El CAD San Miguel abrió la puerta en julio de 2019 para integrarse a la red de centros residenciales de la región de la mano del grupo empresarial Calidad de Dependencia. En trece días cumplirá un año. Tan joven como es, y tan bisoño, ayer escribió con letras de oro el epílogo de un relato memorable del primer al último renglón de muy recomendable lectura para poder comprender el significado de la palabra sacrificio y su verdadero valor.
Con la pandemia desbocada, allá a primeros del mes de abril, el dueño de la pomposa instalación, Rubén Otero, puso voluntariamente el centro a disposición del Gobierno de Cantabria, que, desbordado por la dramática situación en las residencias, buscaba donde aislar a los ancianos infectados en otros lugares de la provincia.
A Otero le importaron poco las llagas que ese ofrecimiento pudiera abrir en su residencia, convertida de la noche a la mañana en un lazareto moderno. Más que una mala publicidad, a él le importaba salvar vidas. Cuantas más, mejor.

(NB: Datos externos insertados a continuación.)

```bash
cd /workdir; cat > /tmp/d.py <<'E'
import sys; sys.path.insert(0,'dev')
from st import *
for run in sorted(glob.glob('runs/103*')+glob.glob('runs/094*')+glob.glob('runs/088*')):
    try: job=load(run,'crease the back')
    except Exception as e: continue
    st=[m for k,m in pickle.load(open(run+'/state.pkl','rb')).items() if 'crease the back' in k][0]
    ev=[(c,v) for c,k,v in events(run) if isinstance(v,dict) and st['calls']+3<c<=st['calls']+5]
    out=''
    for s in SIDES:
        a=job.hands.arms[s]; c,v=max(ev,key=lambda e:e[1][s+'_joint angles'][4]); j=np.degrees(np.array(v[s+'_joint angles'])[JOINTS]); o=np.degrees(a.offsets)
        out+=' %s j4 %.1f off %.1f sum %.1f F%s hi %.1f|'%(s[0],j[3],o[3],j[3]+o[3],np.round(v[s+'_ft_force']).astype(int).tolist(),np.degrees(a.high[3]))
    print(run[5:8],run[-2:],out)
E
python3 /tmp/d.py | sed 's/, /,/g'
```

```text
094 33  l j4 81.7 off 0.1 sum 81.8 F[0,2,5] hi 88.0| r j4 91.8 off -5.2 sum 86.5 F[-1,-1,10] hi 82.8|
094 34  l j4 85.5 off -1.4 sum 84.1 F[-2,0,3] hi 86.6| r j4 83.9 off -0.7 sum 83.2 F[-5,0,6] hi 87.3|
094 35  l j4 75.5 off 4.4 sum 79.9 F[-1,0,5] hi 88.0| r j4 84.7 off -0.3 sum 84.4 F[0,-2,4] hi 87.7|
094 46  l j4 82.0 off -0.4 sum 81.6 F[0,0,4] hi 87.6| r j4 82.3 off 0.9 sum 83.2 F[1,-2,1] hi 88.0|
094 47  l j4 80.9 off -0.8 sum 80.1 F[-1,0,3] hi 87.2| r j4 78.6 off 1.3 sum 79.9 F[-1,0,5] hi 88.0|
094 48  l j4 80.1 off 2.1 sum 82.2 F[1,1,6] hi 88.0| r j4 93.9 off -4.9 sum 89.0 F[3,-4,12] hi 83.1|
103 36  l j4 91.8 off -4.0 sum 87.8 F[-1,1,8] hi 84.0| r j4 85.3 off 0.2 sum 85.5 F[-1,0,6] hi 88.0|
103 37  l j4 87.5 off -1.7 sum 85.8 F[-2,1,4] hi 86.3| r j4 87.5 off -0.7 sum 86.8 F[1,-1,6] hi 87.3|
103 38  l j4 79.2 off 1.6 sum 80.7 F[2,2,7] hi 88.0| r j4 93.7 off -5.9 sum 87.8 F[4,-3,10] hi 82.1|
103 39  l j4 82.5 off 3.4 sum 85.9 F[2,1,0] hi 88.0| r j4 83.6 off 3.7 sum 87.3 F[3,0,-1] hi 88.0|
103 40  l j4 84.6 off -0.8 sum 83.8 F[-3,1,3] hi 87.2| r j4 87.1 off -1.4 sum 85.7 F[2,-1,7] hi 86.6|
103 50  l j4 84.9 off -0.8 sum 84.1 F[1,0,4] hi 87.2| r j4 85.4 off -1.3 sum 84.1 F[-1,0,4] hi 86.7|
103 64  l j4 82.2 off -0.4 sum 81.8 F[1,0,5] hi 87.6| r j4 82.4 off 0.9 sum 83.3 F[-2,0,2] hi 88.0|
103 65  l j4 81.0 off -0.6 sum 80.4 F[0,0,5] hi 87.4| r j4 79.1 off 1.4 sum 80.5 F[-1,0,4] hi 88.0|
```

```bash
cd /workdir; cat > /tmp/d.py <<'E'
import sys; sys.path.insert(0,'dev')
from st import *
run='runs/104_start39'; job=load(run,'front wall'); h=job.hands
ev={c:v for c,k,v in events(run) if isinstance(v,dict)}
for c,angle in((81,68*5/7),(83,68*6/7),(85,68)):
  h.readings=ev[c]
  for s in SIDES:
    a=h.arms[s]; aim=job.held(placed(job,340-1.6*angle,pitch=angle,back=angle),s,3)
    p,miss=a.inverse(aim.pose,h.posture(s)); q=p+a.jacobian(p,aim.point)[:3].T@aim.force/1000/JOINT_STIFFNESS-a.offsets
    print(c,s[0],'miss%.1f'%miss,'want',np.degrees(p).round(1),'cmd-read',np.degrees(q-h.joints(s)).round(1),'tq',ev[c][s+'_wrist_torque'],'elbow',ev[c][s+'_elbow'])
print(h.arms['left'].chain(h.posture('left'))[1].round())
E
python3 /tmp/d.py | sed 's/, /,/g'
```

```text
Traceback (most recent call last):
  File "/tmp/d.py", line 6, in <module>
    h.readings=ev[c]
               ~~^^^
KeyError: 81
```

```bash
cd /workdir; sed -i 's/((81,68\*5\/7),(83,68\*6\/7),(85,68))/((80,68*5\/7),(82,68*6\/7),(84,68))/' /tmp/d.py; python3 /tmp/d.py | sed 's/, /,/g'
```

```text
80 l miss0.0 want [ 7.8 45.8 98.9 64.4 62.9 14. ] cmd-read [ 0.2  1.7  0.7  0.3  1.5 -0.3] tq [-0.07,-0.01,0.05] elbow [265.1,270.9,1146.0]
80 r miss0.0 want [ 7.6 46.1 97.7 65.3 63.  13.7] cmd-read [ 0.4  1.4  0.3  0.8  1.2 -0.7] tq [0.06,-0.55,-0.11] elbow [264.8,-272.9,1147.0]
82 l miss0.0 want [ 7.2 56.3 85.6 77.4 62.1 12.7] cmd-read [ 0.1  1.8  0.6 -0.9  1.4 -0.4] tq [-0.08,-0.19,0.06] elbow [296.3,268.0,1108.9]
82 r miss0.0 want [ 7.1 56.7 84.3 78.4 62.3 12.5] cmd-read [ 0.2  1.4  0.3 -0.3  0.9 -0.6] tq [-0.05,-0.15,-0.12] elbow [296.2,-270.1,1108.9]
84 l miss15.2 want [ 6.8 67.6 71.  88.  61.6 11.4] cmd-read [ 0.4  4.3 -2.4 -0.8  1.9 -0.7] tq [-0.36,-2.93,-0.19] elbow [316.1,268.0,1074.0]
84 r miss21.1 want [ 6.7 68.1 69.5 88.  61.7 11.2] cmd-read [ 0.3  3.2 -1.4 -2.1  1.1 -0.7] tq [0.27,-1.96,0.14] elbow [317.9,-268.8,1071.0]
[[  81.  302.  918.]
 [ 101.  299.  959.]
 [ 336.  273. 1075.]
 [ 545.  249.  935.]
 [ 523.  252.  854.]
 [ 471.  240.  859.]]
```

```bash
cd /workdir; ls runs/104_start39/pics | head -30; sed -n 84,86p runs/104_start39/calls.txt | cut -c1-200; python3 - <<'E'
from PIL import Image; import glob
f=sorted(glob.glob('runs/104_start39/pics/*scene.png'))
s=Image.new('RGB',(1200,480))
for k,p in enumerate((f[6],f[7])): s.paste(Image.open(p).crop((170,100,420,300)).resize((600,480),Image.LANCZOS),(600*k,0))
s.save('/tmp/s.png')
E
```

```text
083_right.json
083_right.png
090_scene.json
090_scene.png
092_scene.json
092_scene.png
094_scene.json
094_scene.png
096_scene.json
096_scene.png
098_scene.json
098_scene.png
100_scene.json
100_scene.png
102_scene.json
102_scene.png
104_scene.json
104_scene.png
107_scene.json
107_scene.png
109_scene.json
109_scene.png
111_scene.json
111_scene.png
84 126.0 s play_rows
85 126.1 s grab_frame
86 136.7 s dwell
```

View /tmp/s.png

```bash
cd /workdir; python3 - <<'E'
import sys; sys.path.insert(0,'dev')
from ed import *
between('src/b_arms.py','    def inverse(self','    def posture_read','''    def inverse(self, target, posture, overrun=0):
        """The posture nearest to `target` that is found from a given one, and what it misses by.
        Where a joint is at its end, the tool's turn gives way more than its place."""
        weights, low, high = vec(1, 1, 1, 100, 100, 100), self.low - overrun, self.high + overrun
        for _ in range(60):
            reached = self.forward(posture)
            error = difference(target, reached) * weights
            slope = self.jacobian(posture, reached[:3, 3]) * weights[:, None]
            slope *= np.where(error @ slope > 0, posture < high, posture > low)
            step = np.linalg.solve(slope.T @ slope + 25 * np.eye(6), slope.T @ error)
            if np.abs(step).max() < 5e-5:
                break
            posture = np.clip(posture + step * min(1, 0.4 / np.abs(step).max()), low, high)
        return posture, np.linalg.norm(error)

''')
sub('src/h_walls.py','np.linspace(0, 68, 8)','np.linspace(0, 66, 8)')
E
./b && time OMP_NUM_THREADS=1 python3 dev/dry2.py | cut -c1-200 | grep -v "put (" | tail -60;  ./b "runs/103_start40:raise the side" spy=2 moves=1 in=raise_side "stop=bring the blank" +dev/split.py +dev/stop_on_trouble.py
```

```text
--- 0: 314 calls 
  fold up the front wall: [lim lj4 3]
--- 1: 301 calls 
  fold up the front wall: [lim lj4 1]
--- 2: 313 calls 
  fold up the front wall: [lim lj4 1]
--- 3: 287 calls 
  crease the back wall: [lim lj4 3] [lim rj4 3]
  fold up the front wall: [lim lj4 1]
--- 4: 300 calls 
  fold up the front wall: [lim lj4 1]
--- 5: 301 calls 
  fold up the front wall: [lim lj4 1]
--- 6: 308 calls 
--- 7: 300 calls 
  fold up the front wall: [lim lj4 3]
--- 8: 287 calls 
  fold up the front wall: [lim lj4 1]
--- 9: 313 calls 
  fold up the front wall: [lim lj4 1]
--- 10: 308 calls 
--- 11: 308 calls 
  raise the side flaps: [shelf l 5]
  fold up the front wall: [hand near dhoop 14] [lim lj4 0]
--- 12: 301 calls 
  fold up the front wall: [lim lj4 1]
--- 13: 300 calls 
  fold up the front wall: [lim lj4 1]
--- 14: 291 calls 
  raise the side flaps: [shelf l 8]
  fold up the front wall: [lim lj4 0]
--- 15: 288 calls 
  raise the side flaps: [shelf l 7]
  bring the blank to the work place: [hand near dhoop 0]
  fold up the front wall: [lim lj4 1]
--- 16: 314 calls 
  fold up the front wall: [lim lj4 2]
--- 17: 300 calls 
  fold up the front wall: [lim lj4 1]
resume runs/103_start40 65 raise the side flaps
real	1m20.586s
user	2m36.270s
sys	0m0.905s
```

Estaba por ver la respuesta de los usuarios de la residencia, a quienes esa decisión suponía su marcha temporal de las instalaciones y, en consecuencia, la salida de su zona de confort. Y la reacción de los empleados, para los que representaba una grandísima responsabilidad que la mayoría no dudó en echarse sobre las espaldas.
«Todos nuestros residentes hicieron un tremendo esfuerzo porque, de alguna manera, les estábamos echando de su casa», explica la gerente, Gema Díaz, que hoy encomia su comprensión y la de sus familias como una parte importante del éxito de la operación.
En cuanto a los trabajadores, «les ofrecimos la posibilidad de continuar aquí, incorporarse a otras residencias del grupo o, si lo querían, cerrar el contrato». Sólo cinco rehusaron al desafío. «Los demás nos quedamos en el barco. Asustados, pero nos quedamos en el barco».
Así, dieciséis gericultores, tres limpiadores, dos cocineros y un técnico de mantenimiento, «22 jabatos», dice Gema Díaz, abordaron el pasado 4 de abril una heroica misión de rescate que les llevó a jugarse la vida entrando a pecho descubierto en un terreno minado de virus para sacar de allí a 40 ancianos que se encontraban al borde mismo de la muerte.
Librada día a día y noche a noche durante dos meses y medio en los que se han llorado derrotas y se han celebrado victorias, la guerra acabó ayer con la tropa derrengada pero los objetivos cumplidos.
«Hemos tenido que enfrentarnos cara a cara con nuestros propios miedos», dice Gema Díaz. «Pero seguro que los sacrificios realizados han valido la pena», concluye triunfal.